What about annuities?
An indexed annuity like the Allianz MasterDex 10 has the following characteristics:
1. It is typically bought as a transaction — not frequently and in a relationship
2. It is a high-ticket item; $175,000 in the Neasham case
3. The value transfer, as I understand it, is almost entirely immediate. Neasham’s $14,000 commission doesn’t have to wait until contract completion (unlike some businesses, e.g., consulting, where commissions accrue as value is paid for). I don’t know for a fact, but I’d be surprised if Allianz has to wait years to recover value. In such cases, just like a vehicle purchase, the car depreciates when you drive it off the lot, and the loss is fully paid for by the customer.
4. There is some secondary market for some annuities. Depending on how illiquid that market is, and how much of a discount the buyer would have to take, society will be comfortable with market forces — or not.
5. It is about as complex a retail financial product as one can buy.
In short, this is exactly the kind of product that a seller should expect to be zealously watched over, frequently criticized, and regulated at the drop of a hat. It should come as no surprise that, outside the insurance industry, such a sale is viewed with great suspicion.
Even in the financial community, we hear quotes like this from Motley Fool’s Matt Koppenheffer, a former investment banker and private equity associate:
"When we look at the case of Glenn Neasham, the question shouldn't just be whether Allianz's MasterDex 10 was appropriate for Fran Schuber — obviously it wasn't — but rather, whether these types of financial products are appropriate at all for the mass market that they're aimed at."

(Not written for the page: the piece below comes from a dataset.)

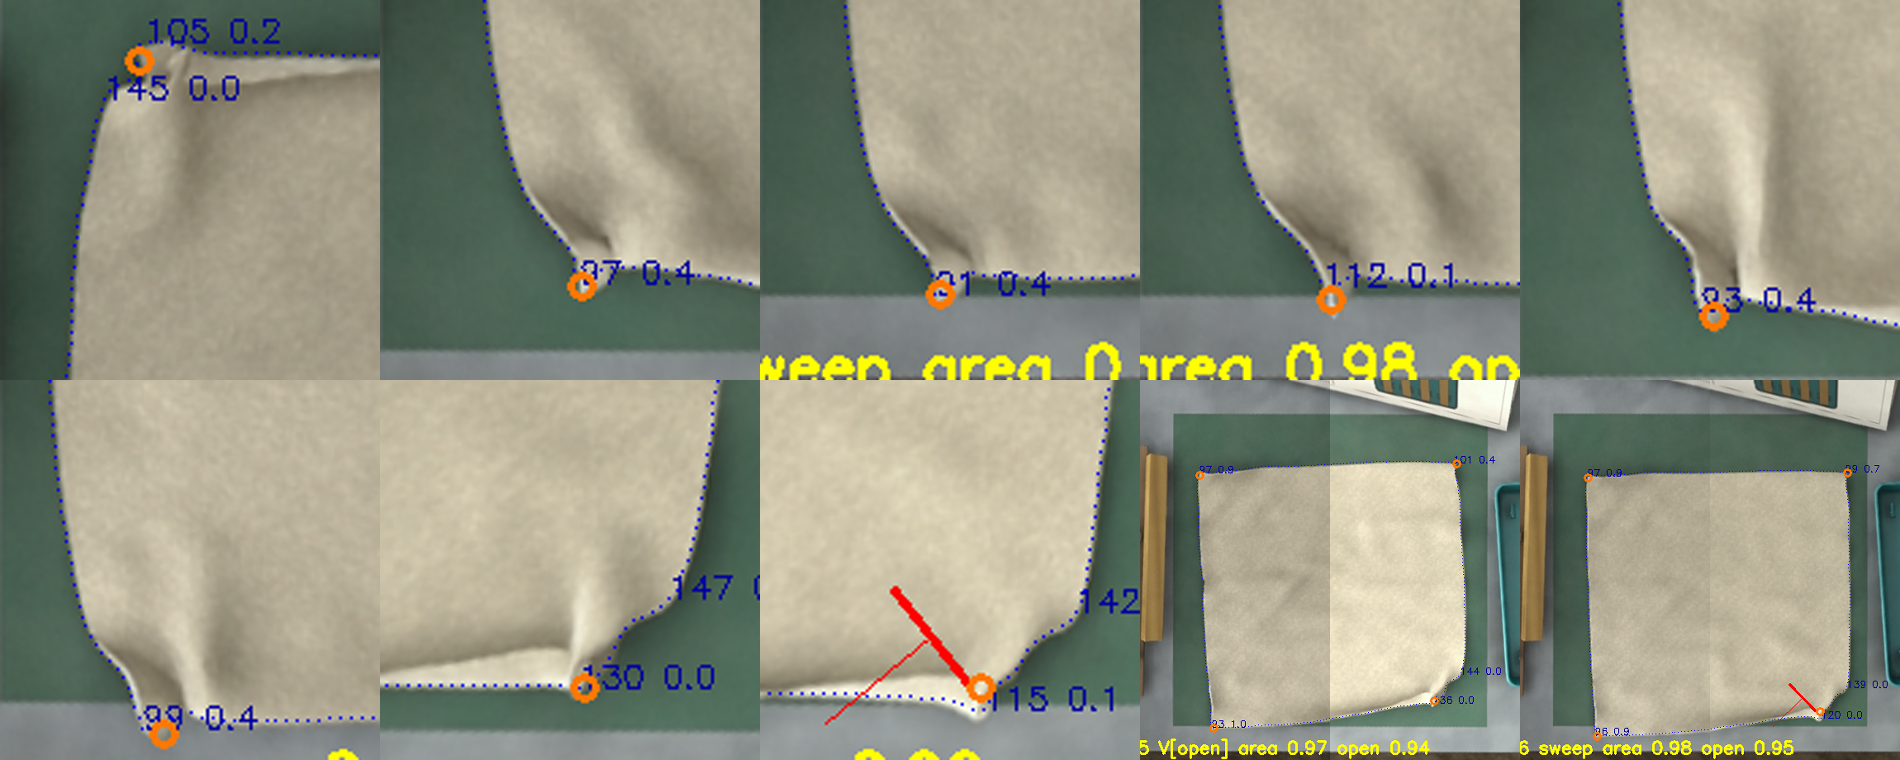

The point I’m trying to raise is not whether Motley Fool is right or not – it’s that Koppenheffer’s perspective is both predictable and mainstream. Society watches out for people in positions of potential abuse. What can be done?
Let’s all agree there is a place for products like this. What can a responsible agent do to reduce risk for all concerned? Here are a few ideas:
1. Don’t build a business on it. Making a product like this the mainstay of your business is inviting suspicion; it’s like reporting $10,000 in income from tips alone, living in a mansion and sending copies of it all to the IRS. Let your business reflect the broader needs of your clientele.
2. Always start with the customer. Does your customer pay your commission and guarantee the seller’s profit right up front? Does your client know that? As in plain English, “know?” Can they articulate for themselves why it’s worth the risk to them? Are they aware of the payback time?
3. The ultimate grandmother test: Would you let another agent sell this product to your grandmother and tell her you were completely in favor of it? What if you were the heir? Is everyone involved OK with this sale?
4. Don’t spend too much energy complaining about laws. Saying “but it’s not illegal” is the first refuge of the unethical. An industry operating in this corner of the market had better figure out how to be very ethical, or society will quickly make it become very legal. Trying to prevent such laws being passed makes you look even worse.
5. Don’t rely on tick-box compliance. Many of the complaints raised by Neasham’s fans are that he followed the rules, and therefore shouldn’t be held accountable. Unfortunately, life in a complex society cannot be fully proscribed by procedures. The fact that social outrage is predictable should suggest that indignation is misplaced — regulators can’t repeal human nature, nor should you expect them to protect you against it.
Maybe one way to sum it up is to suggest that agents borrow a page from another model: the concept of a trusted advisor. A trusted advisor always has the client’s best interests at heart. I am not sure I’ve heard any of Neasham’s defenders use that argument in his favor.